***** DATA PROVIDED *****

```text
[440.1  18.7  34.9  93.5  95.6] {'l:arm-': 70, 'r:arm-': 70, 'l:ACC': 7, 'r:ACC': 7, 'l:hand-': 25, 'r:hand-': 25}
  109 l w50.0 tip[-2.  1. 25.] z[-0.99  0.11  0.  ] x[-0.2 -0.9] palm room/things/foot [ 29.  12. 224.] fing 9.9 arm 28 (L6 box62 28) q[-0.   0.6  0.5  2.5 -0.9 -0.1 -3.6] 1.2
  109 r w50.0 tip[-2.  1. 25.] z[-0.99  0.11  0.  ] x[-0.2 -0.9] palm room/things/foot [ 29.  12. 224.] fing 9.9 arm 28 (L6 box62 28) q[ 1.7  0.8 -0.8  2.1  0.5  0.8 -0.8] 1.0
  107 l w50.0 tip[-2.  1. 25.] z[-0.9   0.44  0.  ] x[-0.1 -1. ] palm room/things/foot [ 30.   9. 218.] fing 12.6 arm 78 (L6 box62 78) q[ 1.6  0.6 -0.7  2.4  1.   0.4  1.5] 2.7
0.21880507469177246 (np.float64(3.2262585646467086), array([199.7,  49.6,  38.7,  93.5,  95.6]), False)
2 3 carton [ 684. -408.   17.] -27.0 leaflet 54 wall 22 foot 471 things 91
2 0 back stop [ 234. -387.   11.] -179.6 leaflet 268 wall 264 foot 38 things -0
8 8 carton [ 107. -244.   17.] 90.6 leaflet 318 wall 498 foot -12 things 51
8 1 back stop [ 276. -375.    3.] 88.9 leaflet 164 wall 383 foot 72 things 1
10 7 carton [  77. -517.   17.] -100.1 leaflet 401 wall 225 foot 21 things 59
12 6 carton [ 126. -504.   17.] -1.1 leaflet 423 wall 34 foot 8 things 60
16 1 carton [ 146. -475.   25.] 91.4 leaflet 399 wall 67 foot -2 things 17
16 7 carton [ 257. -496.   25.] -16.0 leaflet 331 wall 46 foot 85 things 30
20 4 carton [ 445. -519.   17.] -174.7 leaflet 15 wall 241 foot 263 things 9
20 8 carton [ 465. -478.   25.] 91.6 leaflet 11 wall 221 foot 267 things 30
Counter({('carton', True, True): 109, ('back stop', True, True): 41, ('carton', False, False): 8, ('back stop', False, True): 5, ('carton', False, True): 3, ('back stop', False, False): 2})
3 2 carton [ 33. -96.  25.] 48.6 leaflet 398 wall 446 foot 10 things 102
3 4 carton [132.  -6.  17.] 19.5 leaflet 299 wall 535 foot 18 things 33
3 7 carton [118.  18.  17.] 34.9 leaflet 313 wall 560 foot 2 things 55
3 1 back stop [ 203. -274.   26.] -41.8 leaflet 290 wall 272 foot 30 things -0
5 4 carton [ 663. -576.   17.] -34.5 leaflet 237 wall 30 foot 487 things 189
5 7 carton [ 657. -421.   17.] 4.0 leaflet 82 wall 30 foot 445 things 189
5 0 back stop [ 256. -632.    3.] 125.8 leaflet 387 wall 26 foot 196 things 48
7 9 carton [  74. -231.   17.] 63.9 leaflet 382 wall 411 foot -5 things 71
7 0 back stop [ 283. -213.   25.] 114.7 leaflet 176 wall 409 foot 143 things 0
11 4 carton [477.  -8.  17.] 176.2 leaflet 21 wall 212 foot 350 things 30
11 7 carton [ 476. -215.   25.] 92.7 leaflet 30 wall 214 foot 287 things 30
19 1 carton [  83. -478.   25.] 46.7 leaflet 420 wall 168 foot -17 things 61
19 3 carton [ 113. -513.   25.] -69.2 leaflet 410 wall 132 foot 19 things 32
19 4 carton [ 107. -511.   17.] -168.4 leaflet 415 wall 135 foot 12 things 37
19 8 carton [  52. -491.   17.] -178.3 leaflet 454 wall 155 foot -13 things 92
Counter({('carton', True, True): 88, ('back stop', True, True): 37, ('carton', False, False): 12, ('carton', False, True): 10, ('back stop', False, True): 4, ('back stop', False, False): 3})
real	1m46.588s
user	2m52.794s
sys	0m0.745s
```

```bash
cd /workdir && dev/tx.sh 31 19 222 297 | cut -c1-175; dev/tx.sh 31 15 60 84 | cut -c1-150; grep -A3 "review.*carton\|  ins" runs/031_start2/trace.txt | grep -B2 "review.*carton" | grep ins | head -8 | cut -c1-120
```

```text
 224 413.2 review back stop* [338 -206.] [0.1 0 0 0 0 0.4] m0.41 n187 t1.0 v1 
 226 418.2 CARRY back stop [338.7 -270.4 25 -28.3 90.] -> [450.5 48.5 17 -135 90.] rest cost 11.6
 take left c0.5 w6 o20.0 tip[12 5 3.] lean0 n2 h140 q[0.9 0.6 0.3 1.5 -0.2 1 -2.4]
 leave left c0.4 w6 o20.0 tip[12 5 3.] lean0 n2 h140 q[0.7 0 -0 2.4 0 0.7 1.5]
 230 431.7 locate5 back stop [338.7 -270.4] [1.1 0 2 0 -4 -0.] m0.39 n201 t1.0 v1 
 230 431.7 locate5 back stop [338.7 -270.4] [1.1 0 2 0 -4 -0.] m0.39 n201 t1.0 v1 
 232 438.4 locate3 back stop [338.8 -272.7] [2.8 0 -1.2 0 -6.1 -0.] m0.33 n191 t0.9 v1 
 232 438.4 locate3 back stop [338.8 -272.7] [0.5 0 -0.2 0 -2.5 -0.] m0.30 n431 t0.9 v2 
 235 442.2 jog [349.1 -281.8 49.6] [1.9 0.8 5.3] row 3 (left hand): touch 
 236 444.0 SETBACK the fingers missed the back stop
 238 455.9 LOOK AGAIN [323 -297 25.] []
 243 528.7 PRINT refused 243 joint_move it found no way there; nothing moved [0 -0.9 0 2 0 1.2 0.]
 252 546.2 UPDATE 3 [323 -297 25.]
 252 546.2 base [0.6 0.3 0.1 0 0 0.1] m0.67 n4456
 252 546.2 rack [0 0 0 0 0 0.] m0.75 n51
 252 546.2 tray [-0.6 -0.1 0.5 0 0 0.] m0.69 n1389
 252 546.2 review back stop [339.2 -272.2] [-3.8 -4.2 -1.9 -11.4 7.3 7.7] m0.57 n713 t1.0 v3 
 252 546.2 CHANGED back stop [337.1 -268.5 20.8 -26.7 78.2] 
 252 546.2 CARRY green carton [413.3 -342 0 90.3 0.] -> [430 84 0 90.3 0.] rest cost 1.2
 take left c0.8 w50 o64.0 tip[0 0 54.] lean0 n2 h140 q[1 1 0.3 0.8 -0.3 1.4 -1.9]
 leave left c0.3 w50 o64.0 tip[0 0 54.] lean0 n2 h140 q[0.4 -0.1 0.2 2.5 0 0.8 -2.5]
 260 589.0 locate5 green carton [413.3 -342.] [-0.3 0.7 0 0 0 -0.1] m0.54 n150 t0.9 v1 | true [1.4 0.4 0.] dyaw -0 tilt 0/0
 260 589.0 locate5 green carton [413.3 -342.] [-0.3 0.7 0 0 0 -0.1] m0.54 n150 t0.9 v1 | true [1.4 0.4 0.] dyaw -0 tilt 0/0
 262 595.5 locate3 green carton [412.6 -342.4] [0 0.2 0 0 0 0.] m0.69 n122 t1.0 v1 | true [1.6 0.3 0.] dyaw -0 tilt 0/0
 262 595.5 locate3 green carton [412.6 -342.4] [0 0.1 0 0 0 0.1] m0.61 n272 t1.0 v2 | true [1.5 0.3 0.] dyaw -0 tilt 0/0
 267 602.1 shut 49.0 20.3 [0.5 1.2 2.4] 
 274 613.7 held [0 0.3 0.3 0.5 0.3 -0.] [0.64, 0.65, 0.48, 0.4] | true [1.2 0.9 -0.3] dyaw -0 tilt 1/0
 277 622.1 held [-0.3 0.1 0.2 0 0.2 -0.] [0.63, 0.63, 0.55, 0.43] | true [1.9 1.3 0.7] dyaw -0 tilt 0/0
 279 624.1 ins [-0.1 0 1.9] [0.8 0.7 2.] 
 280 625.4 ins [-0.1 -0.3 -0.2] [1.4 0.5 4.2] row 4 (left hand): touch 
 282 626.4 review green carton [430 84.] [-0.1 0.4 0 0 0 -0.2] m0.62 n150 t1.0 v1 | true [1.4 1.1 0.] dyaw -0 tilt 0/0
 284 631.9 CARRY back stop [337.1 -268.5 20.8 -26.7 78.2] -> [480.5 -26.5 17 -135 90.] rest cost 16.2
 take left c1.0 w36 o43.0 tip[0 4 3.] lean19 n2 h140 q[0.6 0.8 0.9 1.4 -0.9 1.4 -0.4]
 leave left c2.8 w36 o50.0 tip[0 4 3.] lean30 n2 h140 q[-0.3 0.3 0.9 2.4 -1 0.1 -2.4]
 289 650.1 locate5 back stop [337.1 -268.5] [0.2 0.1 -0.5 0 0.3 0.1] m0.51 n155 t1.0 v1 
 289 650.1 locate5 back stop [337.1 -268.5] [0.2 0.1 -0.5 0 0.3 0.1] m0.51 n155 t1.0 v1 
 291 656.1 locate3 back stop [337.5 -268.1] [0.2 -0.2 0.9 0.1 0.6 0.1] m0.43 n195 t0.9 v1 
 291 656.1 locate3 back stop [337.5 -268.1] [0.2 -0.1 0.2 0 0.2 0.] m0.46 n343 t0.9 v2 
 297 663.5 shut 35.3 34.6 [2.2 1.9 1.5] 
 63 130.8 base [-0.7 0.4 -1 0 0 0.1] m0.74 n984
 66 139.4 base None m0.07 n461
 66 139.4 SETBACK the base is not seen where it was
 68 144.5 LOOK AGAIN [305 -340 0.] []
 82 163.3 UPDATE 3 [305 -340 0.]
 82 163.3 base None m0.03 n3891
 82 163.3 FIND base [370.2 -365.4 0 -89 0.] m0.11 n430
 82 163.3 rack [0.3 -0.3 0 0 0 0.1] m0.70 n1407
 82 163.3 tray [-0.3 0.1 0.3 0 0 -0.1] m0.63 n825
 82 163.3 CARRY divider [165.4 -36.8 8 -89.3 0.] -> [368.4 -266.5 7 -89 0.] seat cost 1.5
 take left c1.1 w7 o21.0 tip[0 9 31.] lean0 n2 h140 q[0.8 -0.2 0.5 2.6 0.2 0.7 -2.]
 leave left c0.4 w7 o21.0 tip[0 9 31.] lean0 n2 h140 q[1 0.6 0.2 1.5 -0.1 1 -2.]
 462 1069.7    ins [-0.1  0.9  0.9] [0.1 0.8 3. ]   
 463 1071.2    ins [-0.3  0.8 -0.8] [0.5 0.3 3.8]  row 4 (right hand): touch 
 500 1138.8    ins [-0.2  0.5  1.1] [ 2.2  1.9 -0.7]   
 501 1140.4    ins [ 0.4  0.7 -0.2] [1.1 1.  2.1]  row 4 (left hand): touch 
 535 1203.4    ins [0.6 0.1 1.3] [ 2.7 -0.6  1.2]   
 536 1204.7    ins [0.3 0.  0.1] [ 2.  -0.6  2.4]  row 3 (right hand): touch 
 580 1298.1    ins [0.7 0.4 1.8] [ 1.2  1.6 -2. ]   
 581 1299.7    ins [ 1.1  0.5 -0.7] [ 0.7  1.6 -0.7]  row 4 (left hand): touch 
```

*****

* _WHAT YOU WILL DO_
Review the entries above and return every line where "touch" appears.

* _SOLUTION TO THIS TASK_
 235 442.2 jog [349.1 -281.8 49.6] [1.9 0.8 5.3] row 3 (left hand): touch 
 280 625.4 ins [-0.1 -0.3 -0.2] [1.4 0.5 4.2] row 4 (left hand): touch 
 463 1071.2    ins [-0.3  0.8 -0.8] [0.5 0.3 3.8]  row 4 (right hand): touch 
 501 1140.4    ins [ 0.4  0.7 -0.2] [1.1 1.  2.1]  row 4 (left hand): touch 
 536 1204.7    ins [0.3 0.  0.1] [ 2.  -0.6  2.4]  row 3 (right hand): touch 
 581 1299.7    ins [ 1.1  0.5 -0.7] [ 0.7  1.6 -0.7]  row 4 (left hand): touch 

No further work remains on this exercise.